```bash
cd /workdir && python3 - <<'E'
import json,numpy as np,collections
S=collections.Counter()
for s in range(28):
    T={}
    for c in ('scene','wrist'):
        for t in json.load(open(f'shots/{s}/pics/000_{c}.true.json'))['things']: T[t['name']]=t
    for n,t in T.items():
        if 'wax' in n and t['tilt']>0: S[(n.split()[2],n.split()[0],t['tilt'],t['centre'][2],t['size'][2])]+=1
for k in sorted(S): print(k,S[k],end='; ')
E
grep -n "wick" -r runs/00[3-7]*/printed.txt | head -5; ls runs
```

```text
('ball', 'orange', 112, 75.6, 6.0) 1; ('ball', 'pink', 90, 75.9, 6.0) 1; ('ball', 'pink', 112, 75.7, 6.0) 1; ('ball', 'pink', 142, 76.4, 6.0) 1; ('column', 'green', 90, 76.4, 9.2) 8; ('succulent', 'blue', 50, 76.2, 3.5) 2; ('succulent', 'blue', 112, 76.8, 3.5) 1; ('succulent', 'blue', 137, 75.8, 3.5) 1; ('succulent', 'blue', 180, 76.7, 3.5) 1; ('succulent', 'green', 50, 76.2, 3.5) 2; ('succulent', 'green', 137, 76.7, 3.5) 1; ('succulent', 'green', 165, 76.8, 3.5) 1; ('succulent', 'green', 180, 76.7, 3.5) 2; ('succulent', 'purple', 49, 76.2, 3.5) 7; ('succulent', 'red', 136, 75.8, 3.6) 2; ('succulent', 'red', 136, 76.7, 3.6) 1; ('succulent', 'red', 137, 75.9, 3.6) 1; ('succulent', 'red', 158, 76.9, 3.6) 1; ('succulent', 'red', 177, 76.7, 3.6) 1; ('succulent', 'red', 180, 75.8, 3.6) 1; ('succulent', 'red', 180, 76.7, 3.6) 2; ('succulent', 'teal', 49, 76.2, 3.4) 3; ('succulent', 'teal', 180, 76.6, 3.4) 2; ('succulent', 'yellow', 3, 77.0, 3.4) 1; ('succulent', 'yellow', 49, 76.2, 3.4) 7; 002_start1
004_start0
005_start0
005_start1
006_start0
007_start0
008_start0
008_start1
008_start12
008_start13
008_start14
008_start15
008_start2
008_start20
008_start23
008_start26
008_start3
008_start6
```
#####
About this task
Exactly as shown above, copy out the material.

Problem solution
```bash
cd /workdir && python3 - <<'E'
import json,numpy as np,collections
S=collections.Counter()
for s in range(28):
    T={}
    for c in ('scene','wrist'):
        for t in json.load(open(f'shots/{s}/pics/000_{c}.true.json'))['things']: T[t['name']]=t
    for n,t in T.items():
        if 'wax' in n and t['tilt']>0: S[(n.split()[2],n.split()[0],t['tilt'],t['centre'][2],t['size'][2])]+=1
for k in sorted(S): print(k,S[k],end='; ')
E
grep -n "wick" -r runs/00[3-7]*/printed.txt | head -5; ls runs
```

```text
('ball', 'orange', 112, 75.6, 6.0) 1; ('ball', 'pink', 90, 75.9, 6.0) 1; ('ball', 'pink', 112, 75.7, 6.0) 1; ('ball', 'pink', 142, 76.4, 6.0) 1; ('column', 'green', 90, 76.4, 9.2) 8; ('succulent', 'blue', 50, 76.2, 3.5) 2; ('succulent', 'blue', 112, 76.8, 3.5) 1; ('succulent', 'blue', 137, 75.8, 3.5) 1; ('succulent', 'blue', 180, 76.7, 3.5) 1; ('succulent', 'green', 50, 76.2, 3.5) 2; ('succulent', 'green', 137, 76.7, 3.5) 1; ('succulent', 'green', 165, 76.8, 3.5) 1; ('succulent', 'green', 180, 76.7, 3.5) 2; ('succulent', 'purple', 49, 76.2, 3.5) 7; ('succulent', 'red', 136, 75.8, 3.6) 2; ('succulent', 'red', 136, 76.7, 3.6) 1; ('succulent', 'red', 137, 75.9, 3.6) 1; ('succulent', 'red', 158, 76.9, 3.6) 1; ('succulent', 'red', 177, 76.7, 3.6) 1; ('succulent', 'red', 180, 75.8, 3.6) 1; ('succulent', 'red', 180, 76.7, 3.6) 2; ('succulent', 'teal', 49, 76.2, 3.4) 3; ('succulent', 'teal', 180, 76.6, 3.4) 2; ('succulent', 'yellow', 3, 77.0, 3.4) 1; ('succulent', 'yellow', 49, 76.2, 3.4) 7; 002_start1
004_start0
005_start0
005_start1
006_start0
007_start0
008_start0
008_start1
008_start12
008_start13
008_start14
008_start15
008_start2
008_start20
008_start23
008_start26
008_start3
008_start6
```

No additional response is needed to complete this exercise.